小説

【県庁おもてなし課】利権や軋轢をはねのけて、高知県を観光立県にせよ!【有川浩】

『県庁おもてなし課』表紙

小説『県庁おもてなし課(有川浩 著)』の感想レビュー。
お役所仕事のおもてなし課を改善して高知県を観光大県にせよ!

あらすじ

高知県にあるおもてなし課は、観光立県になるべく発足された課であるものの、
観光誘致の専門知識の無い職員が寄せ集められた課だった。

高知県にゆかりのある著名人にアポをとり、
観光大使として無料券付き名刺を配ってもらうことに。

しかし、アポをとってから県内施設と交渉し、
名刺のデザインを考えているうちに一ヶ月ちょい。

そのうち、大使の一人で小説家の吉門から問い合わせが入った。

吉門は、
仕事の遅さへのダメ出し、
仕事内容へのダメ出し、
とひたすら続くものの言っていることは的確で、
電話を受けたおもてなし課の掛水は食い下がって助言を乞う。

吉門は、
・民間の見識が広い女性を一人入れること
・県政で頓挫になった『パンダ誘致論』について調べること
を条件にアドバイザー役を引き受ける。

おもてなし課は高知県を観光立県として再構築することができるのか?

感想

実際に高知県にある『おもてなし課』
冒頭の「観光大使として任命されたけど一月以上音沙汰無し」
というのは作者自身が体験したこと。
けど、『パンダ誘致論』はフィクション。
※元ネタはあるけれど。

現実と空想が曖昧になりつつある本作だけど、
観光業として現実味のあるお話ですごく面白い。

お役所仕事の観光誘致ってどこもこんな感じなのかな?
スピード感とか、利権を守ろうとする上層部とか。

最初はポンコツだった掛水が吉門窓口として揉まれていくうちに吉門が嫉妬するくらいの働きをみせるようになったり、
掛水に優秀だと思われていた多紀ちゃんも実は年相応で、役に立ちたくて水面下では必死にバタ足していたという描写。

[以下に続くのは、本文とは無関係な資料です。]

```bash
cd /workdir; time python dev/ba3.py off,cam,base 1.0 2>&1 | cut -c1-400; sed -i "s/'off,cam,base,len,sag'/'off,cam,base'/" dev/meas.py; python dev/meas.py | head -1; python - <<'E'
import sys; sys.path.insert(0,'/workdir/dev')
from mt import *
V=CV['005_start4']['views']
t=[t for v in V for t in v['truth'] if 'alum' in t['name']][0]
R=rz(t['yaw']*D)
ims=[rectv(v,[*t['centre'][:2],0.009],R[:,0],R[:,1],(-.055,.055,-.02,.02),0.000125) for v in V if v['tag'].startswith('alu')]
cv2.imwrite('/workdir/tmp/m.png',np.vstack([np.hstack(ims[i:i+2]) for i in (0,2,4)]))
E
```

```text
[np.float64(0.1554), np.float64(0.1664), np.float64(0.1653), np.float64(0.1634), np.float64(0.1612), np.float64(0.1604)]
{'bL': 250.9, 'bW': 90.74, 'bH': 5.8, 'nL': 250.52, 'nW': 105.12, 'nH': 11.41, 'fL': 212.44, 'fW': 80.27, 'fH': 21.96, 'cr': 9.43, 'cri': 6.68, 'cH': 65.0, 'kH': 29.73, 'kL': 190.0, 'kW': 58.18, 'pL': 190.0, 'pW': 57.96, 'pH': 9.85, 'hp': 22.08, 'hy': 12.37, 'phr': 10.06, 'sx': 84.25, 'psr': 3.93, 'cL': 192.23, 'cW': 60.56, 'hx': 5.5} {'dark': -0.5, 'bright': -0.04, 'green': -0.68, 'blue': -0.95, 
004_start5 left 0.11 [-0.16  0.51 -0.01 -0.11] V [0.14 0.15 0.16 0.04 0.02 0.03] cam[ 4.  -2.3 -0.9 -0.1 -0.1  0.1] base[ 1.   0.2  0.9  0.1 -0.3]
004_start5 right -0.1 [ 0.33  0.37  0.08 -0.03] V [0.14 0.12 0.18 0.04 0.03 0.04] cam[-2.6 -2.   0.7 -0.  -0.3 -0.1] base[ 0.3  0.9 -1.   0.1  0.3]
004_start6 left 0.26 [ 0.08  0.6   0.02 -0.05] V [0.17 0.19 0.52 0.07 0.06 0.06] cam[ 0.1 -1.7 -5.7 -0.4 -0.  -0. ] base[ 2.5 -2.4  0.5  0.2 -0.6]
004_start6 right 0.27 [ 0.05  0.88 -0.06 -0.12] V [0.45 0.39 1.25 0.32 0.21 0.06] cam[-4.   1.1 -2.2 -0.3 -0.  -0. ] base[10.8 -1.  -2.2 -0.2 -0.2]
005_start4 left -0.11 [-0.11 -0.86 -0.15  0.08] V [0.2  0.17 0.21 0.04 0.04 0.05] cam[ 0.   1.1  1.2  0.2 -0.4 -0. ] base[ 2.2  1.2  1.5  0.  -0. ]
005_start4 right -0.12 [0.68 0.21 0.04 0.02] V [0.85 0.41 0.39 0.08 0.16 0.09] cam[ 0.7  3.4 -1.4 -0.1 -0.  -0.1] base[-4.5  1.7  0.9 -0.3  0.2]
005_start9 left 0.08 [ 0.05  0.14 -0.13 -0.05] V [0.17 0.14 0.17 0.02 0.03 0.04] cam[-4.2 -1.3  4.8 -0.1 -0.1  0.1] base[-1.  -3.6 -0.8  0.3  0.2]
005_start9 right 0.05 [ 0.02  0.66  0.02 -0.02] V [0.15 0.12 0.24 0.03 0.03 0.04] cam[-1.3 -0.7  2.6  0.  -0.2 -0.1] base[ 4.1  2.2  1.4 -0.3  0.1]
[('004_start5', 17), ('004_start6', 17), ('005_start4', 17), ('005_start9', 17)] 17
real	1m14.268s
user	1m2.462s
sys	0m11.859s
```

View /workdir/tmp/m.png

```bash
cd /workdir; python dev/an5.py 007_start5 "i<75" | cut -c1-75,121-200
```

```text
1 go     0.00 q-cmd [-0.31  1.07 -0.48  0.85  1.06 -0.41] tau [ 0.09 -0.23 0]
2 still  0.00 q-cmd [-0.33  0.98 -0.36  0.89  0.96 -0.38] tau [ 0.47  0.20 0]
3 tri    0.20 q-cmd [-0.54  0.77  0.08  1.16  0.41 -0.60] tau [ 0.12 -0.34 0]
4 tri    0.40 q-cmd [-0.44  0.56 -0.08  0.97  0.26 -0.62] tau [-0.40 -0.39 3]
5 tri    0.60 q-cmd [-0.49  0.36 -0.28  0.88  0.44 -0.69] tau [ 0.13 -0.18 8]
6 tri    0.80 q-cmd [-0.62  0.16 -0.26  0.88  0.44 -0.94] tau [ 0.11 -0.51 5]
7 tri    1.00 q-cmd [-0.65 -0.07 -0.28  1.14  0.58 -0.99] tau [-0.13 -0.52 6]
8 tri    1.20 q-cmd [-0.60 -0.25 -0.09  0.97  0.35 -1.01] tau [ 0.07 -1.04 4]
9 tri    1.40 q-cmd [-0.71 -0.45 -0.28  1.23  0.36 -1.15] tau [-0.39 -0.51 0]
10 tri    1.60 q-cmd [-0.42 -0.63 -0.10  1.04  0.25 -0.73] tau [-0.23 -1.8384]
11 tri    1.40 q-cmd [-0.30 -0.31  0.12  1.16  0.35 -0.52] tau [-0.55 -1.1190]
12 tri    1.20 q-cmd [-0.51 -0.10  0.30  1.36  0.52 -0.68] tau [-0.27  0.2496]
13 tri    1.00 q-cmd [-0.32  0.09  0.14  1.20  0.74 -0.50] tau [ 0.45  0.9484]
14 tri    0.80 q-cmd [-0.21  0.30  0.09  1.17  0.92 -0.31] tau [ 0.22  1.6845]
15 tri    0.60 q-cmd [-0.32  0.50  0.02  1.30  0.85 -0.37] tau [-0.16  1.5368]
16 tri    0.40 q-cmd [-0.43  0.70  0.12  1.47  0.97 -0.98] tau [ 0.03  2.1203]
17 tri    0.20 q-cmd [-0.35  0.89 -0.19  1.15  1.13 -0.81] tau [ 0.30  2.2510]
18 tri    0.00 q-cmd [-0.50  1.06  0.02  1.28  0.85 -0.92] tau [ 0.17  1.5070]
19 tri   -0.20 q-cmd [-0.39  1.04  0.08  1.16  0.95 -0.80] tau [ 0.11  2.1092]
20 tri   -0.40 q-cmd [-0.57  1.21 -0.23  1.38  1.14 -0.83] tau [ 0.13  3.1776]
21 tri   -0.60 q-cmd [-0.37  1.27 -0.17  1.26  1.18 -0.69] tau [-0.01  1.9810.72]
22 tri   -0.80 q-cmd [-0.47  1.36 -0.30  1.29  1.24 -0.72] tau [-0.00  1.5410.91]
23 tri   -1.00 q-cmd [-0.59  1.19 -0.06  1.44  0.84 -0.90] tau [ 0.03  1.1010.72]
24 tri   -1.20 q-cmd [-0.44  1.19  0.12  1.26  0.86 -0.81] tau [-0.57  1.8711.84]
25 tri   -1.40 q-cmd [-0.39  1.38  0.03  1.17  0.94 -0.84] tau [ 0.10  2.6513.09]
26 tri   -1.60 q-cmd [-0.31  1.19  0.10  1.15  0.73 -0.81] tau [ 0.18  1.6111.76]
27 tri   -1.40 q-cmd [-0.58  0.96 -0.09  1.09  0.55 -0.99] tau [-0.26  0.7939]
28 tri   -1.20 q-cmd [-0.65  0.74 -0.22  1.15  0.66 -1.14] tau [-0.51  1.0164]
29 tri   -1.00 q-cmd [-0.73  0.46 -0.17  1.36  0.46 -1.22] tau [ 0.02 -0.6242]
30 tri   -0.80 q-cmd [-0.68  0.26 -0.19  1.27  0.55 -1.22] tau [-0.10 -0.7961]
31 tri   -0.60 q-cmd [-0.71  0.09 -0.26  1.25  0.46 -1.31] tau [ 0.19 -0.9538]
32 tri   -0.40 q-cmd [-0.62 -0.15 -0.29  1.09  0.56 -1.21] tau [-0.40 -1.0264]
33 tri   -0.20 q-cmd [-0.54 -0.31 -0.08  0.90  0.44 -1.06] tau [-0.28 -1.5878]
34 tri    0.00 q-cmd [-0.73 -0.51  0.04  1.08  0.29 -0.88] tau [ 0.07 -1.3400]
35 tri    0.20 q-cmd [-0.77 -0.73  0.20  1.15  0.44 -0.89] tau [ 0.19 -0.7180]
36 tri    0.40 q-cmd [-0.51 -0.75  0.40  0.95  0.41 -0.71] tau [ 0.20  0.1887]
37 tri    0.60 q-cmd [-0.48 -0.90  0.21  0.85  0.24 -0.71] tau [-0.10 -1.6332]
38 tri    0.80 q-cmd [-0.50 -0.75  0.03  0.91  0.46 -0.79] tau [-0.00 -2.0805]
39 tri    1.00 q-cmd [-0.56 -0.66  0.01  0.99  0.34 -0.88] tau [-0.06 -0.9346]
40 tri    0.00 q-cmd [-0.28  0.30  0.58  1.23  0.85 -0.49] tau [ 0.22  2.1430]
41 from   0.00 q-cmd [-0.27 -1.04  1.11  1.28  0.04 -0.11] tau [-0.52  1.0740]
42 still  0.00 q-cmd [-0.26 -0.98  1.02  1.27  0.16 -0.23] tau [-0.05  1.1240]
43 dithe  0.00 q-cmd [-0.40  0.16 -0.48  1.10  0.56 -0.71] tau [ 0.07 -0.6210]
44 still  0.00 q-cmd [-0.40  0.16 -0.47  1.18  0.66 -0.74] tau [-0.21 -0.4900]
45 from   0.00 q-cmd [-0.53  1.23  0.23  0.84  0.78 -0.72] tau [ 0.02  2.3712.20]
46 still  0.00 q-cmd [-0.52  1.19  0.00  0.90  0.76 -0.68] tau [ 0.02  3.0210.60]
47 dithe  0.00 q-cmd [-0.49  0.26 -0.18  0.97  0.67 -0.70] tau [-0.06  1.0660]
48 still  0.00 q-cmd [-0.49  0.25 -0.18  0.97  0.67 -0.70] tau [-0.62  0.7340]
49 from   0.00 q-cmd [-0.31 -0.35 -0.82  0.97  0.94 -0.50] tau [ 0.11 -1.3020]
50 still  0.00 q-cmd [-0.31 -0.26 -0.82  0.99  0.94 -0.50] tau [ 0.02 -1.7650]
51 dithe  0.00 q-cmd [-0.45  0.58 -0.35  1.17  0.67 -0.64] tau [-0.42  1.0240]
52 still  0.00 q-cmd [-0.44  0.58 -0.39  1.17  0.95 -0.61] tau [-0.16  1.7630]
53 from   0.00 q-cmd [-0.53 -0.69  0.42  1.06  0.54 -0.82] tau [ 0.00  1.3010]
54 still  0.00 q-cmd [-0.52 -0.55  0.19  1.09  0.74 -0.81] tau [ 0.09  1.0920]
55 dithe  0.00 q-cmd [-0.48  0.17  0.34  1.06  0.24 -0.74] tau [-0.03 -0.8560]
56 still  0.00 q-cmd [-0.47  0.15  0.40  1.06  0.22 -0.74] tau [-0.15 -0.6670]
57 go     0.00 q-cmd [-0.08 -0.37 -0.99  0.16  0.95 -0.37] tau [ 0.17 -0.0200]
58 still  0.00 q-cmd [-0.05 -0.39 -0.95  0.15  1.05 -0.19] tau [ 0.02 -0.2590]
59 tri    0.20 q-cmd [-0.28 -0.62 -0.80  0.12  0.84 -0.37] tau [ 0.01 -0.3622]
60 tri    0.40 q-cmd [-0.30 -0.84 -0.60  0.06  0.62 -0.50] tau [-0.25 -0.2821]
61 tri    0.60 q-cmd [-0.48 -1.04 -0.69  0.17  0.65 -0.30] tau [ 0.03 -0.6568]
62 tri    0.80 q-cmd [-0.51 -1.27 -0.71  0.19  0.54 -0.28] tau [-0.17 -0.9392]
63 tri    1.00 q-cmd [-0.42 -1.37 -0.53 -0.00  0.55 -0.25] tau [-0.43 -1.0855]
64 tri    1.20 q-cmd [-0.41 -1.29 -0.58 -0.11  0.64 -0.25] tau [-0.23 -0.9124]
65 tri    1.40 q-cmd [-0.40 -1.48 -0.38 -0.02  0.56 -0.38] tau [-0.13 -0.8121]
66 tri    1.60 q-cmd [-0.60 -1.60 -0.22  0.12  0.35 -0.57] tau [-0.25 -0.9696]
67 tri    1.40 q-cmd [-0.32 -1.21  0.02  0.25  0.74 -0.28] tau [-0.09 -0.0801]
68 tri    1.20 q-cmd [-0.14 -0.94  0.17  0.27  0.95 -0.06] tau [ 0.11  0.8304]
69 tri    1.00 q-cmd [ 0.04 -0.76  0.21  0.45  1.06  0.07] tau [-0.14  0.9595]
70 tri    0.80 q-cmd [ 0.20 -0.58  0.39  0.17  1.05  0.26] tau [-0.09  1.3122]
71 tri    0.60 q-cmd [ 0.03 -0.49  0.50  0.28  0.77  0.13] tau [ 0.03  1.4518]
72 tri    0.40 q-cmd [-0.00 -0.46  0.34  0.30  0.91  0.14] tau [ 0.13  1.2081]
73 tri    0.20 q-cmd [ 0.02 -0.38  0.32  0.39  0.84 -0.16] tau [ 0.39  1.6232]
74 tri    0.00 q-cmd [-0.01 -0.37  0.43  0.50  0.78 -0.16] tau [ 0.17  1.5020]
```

その辺りの恋愛成分、仕事と絡めると良い味が出るんだよね。
仕事の延長での恋愛。好き。
ちょっと、過剰摂取気味だったけど。

観光を考えるってこんなに大変!
でも面白い!

オススメ!

作中の言葉

「あんたたちさぁ、時間がタダだと思ってるだろ」
「あのさ、あんたがいるその建物の中じゃどうか知らないけどさ、その外じゃ時間って一番高い商品なんだよね」

「は、はい、それはもう充分・・・」
「わかってないよ
あんた、まだ全然わかってないじゃん?
あっさり分かったような振りすんなよ」

「俺が今あんたに、つーかおもてなし課に時間を遣ってるって分かってないだろ?
こんなこと言いたかないけど言わなきゃ気づいてもらえないから自分で言うよ、無料奉仕だぜコレ」

ウッ・・・
僕も時間を有効に使いたいものです。